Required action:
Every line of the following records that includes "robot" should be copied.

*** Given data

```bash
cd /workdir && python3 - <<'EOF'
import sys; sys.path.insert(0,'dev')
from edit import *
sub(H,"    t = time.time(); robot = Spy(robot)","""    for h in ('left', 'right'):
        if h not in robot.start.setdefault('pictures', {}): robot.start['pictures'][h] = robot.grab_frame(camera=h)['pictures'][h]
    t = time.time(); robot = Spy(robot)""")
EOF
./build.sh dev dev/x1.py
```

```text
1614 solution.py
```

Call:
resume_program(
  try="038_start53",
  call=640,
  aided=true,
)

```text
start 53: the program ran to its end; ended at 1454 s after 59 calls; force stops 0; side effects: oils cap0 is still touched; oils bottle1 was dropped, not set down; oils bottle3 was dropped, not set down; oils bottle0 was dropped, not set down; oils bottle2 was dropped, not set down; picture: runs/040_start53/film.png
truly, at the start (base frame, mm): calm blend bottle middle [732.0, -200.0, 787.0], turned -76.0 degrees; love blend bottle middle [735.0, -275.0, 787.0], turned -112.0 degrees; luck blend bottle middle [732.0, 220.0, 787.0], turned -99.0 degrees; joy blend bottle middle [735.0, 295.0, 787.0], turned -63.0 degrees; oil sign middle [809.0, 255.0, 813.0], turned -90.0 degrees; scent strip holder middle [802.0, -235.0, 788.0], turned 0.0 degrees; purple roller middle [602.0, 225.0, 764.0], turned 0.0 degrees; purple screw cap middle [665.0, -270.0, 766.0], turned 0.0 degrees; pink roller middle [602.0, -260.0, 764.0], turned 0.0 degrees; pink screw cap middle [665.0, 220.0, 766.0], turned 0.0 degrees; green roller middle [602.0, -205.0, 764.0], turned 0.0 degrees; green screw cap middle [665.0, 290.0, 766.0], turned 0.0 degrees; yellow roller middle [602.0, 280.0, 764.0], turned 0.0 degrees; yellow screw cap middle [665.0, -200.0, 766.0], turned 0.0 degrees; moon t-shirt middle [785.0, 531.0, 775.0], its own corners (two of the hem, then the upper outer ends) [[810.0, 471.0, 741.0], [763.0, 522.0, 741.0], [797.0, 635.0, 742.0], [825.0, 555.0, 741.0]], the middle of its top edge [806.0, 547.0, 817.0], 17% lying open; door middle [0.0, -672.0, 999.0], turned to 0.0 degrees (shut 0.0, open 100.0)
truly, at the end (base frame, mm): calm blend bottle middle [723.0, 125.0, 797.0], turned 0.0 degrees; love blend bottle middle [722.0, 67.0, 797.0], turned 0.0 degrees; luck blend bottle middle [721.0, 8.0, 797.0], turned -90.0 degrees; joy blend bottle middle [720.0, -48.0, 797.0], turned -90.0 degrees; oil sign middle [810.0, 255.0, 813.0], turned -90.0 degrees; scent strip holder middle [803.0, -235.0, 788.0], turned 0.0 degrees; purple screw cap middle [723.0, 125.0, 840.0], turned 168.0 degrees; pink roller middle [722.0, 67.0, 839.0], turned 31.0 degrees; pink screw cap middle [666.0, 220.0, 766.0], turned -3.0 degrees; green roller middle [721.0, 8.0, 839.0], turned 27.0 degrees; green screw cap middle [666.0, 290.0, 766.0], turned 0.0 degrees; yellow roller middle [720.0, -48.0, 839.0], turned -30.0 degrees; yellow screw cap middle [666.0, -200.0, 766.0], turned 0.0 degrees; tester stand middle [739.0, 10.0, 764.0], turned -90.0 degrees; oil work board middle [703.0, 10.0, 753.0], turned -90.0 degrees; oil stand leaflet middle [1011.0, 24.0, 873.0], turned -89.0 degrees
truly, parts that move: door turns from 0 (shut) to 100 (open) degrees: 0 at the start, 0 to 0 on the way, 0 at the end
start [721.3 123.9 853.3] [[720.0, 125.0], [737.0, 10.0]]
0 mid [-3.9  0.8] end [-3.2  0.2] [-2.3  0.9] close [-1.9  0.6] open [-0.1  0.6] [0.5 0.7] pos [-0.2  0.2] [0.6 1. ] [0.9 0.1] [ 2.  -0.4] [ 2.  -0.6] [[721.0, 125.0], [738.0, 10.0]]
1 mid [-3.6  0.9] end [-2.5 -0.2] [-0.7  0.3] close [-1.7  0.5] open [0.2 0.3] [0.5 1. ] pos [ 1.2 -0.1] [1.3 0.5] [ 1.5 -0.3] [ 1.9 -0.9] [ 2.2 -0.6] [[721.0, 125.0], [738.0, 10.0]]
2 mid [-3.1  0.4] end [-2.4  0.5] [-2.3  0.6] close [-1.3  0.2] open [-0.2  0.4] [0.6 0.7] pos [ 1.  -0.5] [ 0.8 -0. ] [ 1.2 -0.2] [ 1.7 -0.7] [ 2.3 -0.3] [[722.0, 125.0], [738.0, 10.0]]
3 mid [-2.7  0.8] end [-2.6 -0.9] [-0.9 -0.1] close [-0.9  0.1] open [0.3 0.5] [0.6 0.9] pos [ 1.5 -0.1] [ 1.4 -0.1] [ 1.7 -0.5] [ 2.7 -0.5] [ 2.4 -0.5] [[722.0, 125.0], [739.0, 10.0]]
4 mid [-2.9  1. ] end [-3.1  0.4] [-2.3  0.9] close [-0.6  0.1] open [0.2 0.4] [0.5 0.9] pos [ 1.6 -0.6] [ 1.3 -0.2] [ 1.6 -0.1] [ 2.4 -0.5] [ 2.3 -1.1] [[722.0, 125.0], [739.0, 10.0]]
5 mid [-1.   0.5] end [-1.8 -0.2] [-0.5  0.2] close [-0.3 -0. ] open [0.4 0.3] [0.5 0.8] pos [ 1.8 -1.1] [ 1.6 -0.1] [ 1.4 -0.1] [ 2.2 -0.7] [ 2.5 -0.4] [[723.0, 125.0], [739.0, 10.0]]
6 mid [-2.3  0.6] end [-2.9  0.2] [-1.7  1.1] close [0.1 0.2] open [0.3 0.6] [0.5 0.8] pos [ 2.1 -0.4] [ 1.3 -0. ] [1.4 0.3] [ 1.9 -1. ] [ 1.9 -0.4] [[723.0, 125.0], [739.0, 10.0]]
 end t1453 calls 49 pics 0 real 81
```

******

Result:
sub(H,"    t = time.time(); robot = Spy(robot)","""    for h in ('left', 'right'):
        if h not in robot.start.setdefault('pictures', {}): robot.start['pictures'][h] = robot.grab_frame(camera=h)['pictures'][h]
    t = time.time(); robot = Spy(robot)""")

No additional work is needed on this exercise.